Today has been good. Although it's been a very lazy day and I've been procrastinating again. Yes my own worst enemy "procrastination" it is almost as foul as a four letter word spoken at the most inopportune time. My thoughts on the other hand have been flowing at an unstoppable pace. Thinking about which project to start next, how the bills will get paid next month and the month after with my partner being deemed disabled now, unable to return to active work for at least a year, on to where I would love to move too (anywhere but here that is) and on and on and on... Of course my thoughts help along my procrastination a great deal, because as long as I'm daydreaming/thinking I am not doing all the things that need to be done...So with that said, I guess I should listen to the calls of the laundry and the dishes, not to mention the rumbles of the tummy's that have yet to be fed tonight, lol!

Peace be with you...

Too Write or Not to Write...That is the Question..

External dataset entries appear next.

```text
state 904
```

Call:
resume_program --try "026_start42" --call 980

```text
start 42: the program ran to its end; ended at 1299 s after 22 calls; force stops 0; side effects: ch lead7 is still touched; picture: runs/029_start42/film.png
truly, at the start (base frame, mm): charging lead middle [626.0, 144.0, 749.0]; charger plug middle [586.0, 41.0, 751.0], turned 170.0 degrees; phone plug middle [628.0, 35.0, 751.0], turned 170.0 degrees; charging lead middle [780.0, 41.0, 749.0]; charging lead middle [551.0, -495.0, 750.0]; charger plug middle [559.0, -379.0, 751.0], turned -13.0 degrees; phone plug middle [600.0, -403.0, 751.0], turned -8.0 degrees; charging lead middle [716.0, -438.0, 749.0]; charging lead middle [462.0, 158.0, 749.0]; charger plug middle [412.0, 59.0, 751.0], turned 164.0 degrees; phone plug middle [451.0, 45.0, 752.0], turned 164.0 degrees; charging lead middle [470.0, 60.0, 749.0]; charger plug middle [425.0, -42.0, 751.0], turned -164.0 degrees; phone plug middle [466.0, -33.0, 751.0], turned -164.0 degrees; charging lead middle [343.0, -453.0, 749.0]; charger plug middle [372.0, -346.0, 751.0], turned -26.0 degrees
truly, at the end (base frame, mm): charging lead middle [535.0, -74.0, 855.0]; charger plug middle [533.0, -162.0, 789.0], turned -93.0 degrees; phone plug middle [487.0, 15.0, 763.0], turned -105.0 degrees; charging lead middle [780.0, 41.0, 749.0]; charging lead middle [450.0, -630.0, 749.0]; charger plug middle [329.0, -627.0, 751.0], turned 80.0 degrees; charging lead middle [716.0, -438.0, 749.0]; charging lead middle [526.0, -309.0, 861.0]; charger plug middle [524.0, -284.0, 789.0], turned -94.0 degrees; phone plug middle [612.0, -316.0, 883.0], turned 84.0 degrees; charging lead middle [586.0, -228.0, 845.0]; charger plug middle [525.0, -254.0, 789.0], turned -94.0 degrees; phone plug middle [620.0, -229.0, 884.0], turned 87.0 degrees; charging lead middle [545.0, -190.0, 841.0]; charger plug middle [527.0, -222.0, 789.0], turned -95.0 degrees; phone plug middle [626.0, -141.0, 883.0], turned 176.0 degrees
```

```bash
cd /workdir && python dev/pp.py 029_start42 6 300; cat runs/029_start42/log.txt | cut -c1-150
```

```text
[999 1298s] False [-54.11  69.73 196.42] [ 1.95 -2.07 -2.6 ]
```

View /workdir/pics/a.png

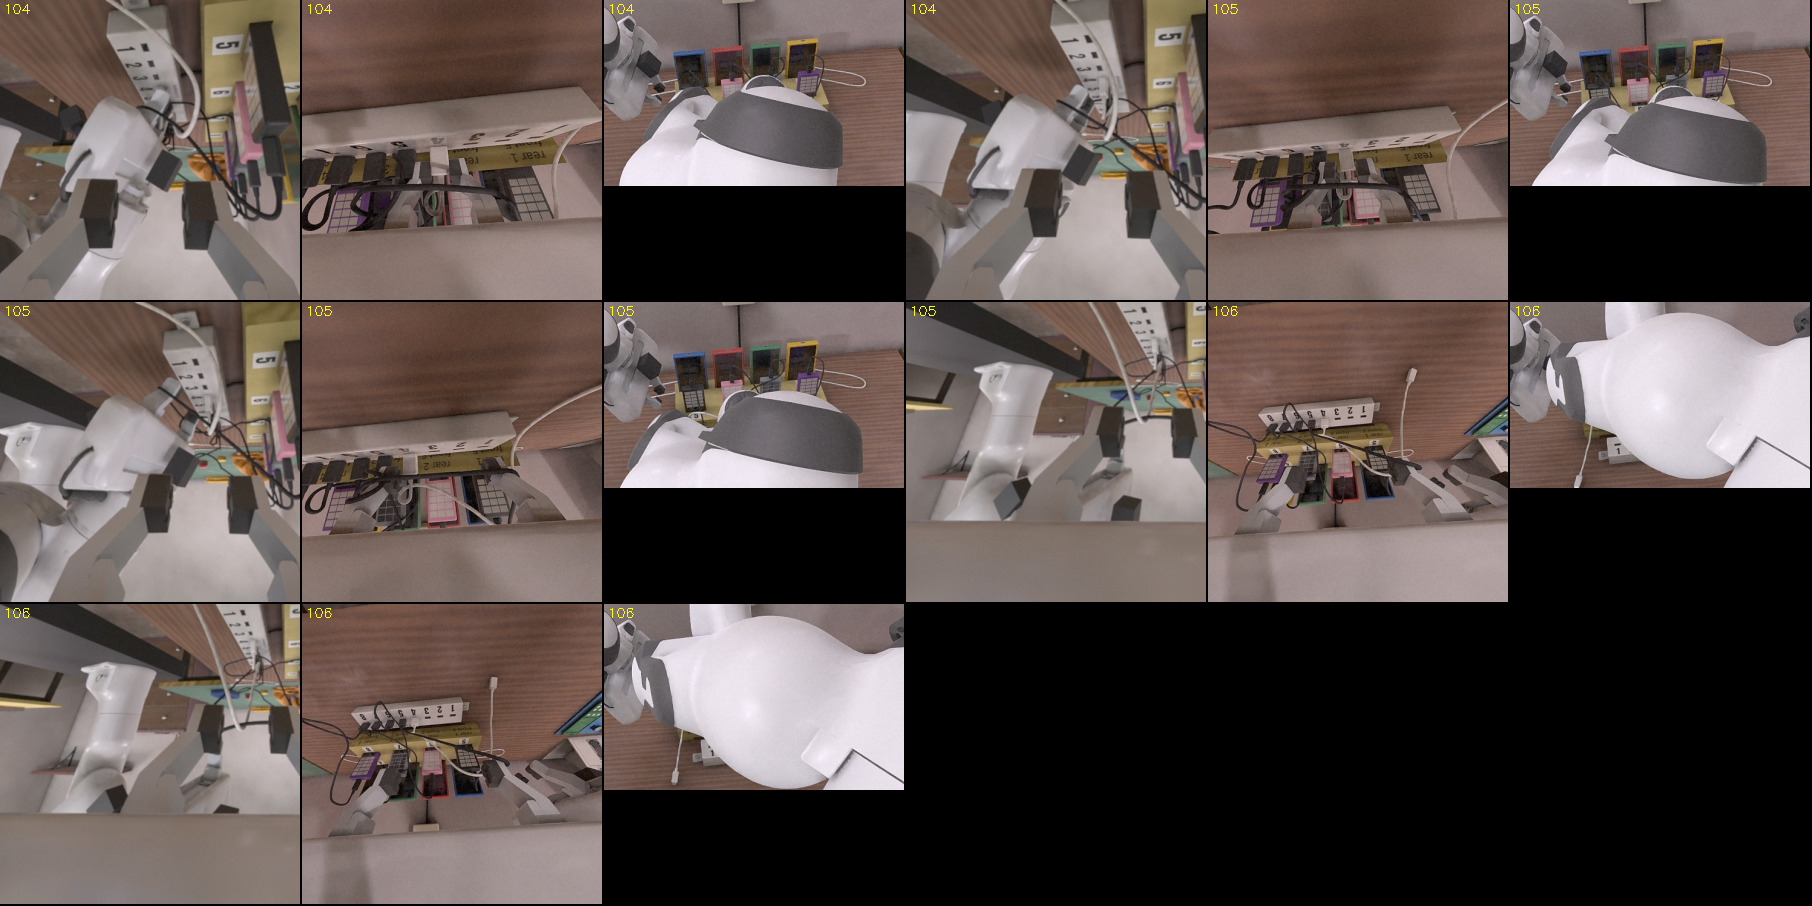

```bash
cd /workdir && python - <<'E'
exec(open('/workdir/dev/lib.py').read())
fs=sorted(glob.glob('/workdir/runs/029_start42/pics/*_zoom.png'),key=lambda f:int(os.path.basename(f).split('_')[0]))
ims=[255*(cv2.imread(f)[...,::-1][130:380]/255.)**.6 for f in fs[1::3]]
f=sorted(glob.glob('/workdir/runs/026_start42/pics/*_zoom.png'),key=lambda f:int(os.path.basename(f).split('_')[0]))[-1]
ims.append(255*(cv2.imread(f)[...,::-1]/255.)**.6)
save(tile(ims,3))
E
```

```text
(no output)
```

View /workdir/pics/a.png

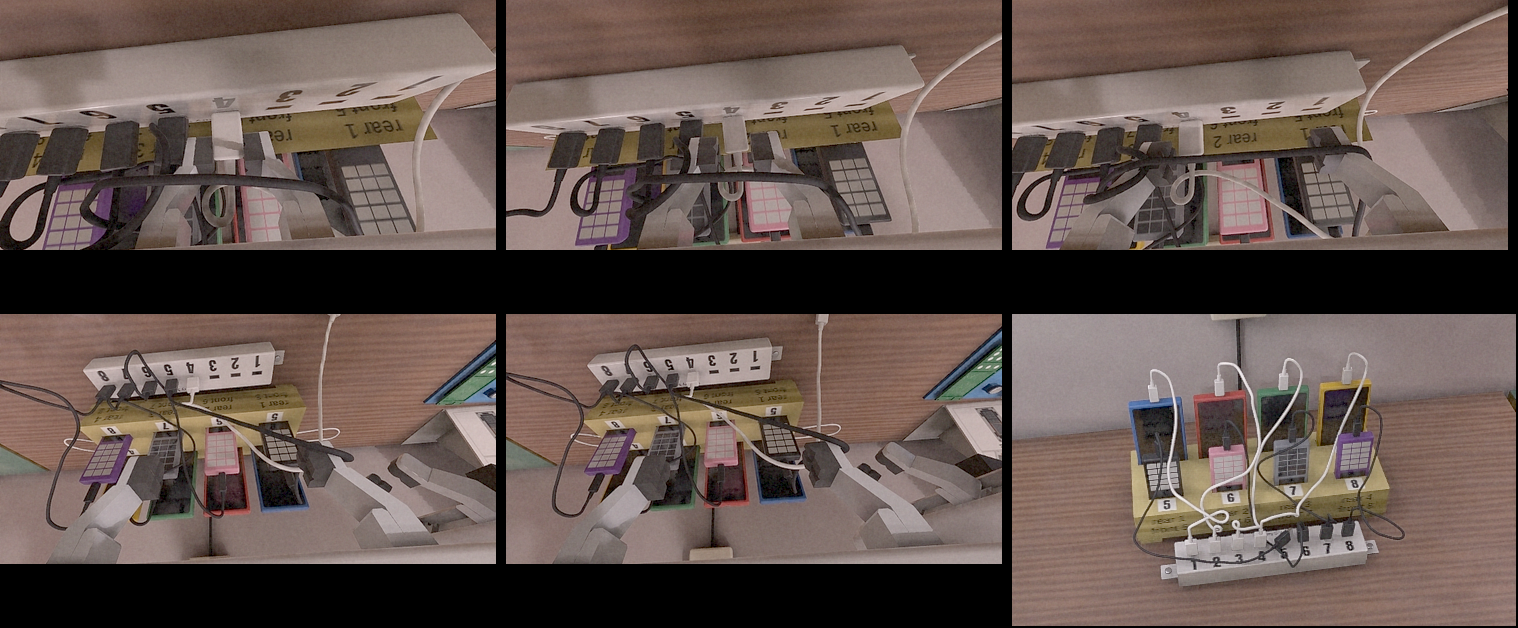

Sitting here alone in my own personal little space of the house, pondering and playing with the idea of writing a book based on the hellish experiences I have had over the past 14 years. The need to write on this subject does not come from wanting to ruin anyones reputation or revenge, nor does it come from the greed of money. The idea comes from the need to box up the past and place it where it belongs, in the past. For too long I have given energy to these people, to these events. So much so it has taken away from the people I love most, and it has taken from the life I wanted to have. I've only recently realized what all I have scarificed to it, to them. I have also realized that my life is no where near over. As long as there is still a breath in my body, I can make the changes that need to be made to insure the rest of my days are not squandered away. Just my thoughts...On to dream sexy...

Nite Nite All!

Wednesday, July 8, 2009

Forbidden Love

My sweet lover, for what are we to do?
He loves me and She loves you.
We do care for them in our own little way
But you and I vowed to be one, again someday.


It may take months, or maybe even years,
To think of it brings a river of sorrowful tears.
Why can't love just be blissful and true?
Instead of making our hearts so sad and blue?


For now we must lead our separate lives
Living with our spouses, telling them lies.
Just so we can share one more thrust,
While we harshly betray our partners trust.


The guilt we both should feel just isn't there,
To some it might seem we don't really care,
But we toss and turn throughout the night,
While the ones we don't truly love holds us tight.


Our love we share is worth all the heartache and pain,
We endure the torture, just to see each other again.
One day we'll find the courage and strength to leave,
Leaving our partners behind in shattered disbelief.


But for the time being, our love must remain a secret
While were forced to endure the pain and regret.
Consoling each other with our forbidden embrace,
As we cherish the love no other can ever replace.

Love is...

Love is indescribable when we first feel it,
it leaves us longing to hold on to it.

It makes us weak in its wake and,
leaves us empty when our heart it breaks.